Vacation hoarding: why you should never forfeit your annual leave

Only 35% of British workers took all their allocated holiday last year – and US workers are just as bad. It’s a one-way ticket to burnout and poor mental health, not to mention low productivity ...
  
  

woman on beach wearing straw sunhat with words 'out of office' on it
Time out … Photograph: posed by model; Jonathan Spott/Getty Images

Name: Vacation hoarding.

Age: Recent, but growing.

Appearance: Needlessly exhausted.

Speaking of exhausted, you look shattered today. I am. I haven’t had a day off work for 11 months.

What about your annual leave? Oh, I don’t worry about that. I am a “vacation hoarder”.

How convenient. And also how stupid. Why don’t you take any annual leave? You’d be staggered at how many people don’t. Last year it was estimated that just 35% of British workers took all of their entitled leave. Indeed, two in five workers take less annual leave now than they did before the pandemic.

Wow, people must really love work. Well, sure. But that’s not really the issue.

Is the issue that they want to take all their time off in one big lump, so they can properly unwind? Sometimes. But that’s not really it, either.

So it must be that the labour market is such a hellish treadmill of unending brutality that people don’t even feel safe taking their legally allocated days off. Bingo.

That’s depressing. Don’t act surprised. Look around you at the overworked, dead-eyed husks who toil around the clock in the mistaken belief that their careers might be harmed if they demonstrate even a hint of having a life outside office hours.

Sir, that’s a mirror. My point still stands. There are real risks to not taking all your annual leave. The same study found that 81% of workers agree that not having a day off for months leaves them with burnout, exhaustion and poor mental health.

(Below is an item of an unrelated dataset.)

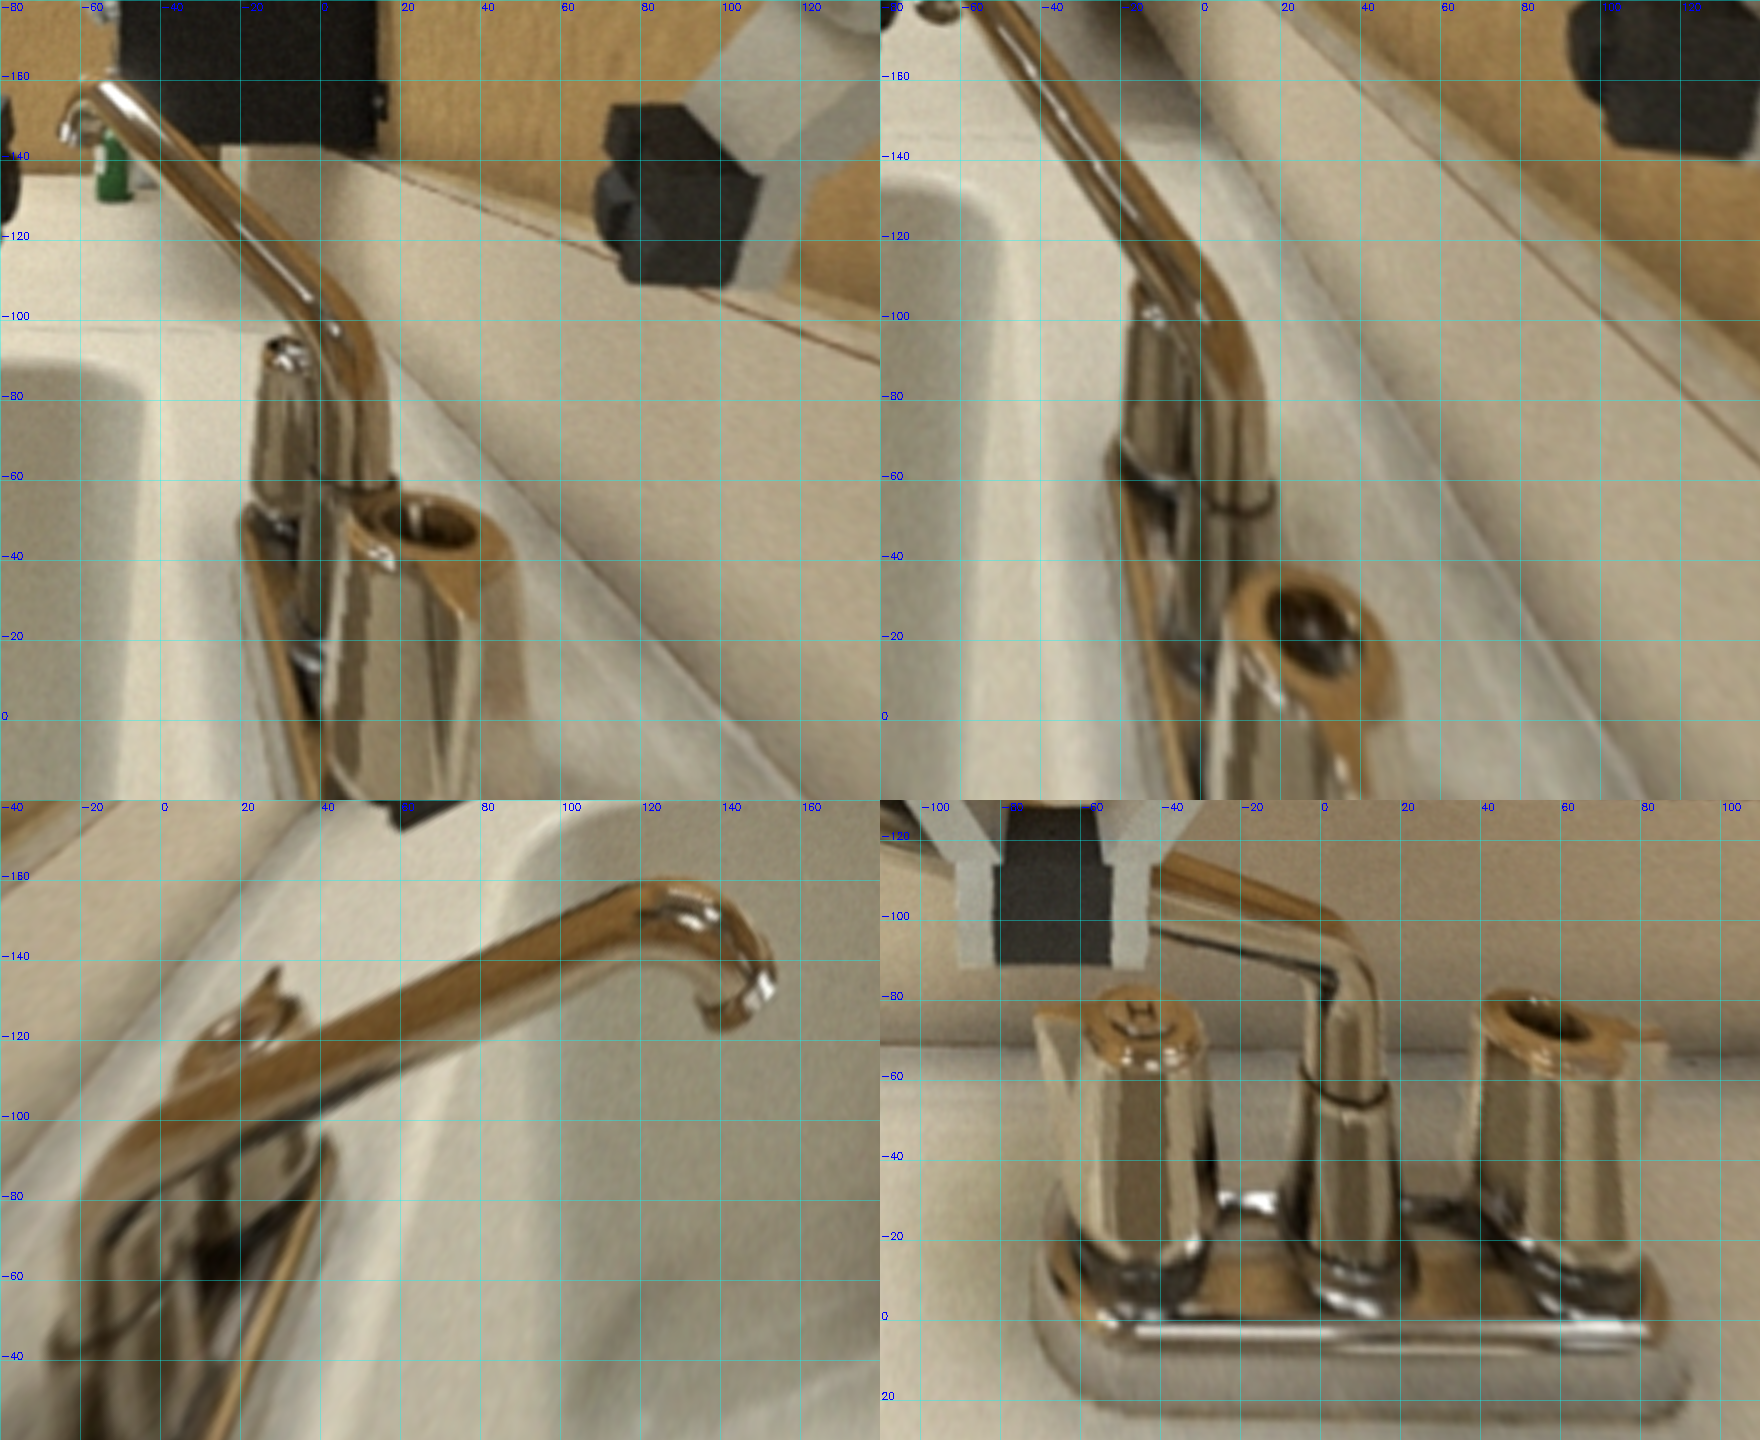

Yikes. And it’s bad news for employers, too, since it has been reported that using all your annual leave can boost productivity by up to 40% and reduce the risk of taking sick leave by 28%.

To be clear, we’re talking about UK annual leave. Yes, about 30 days a year. In the US, there is no statutory paid annual leave – any allocated paid leave is entirely at the discretion of employers, but, even then, US workers forfeited 765 million days of leave in 2023 alone.

So the message is that annual leave is good for everyone? Yes, and – it’s foolish to ignore it.

Besides, you can use that time off to catch up on work. Wait! No! I mean, sure, 57% of workers say they do exactly that “sometimes’ or “often”, because they’re scared it will reflect badly on them if they don’t. But don’t!

So just … do nothing? Yes! It’s good for you. Try it now.

Tried it. Started panicking about my mortality. Hated it. OK, back to work.

Do say: “Please take all your available annual leave.”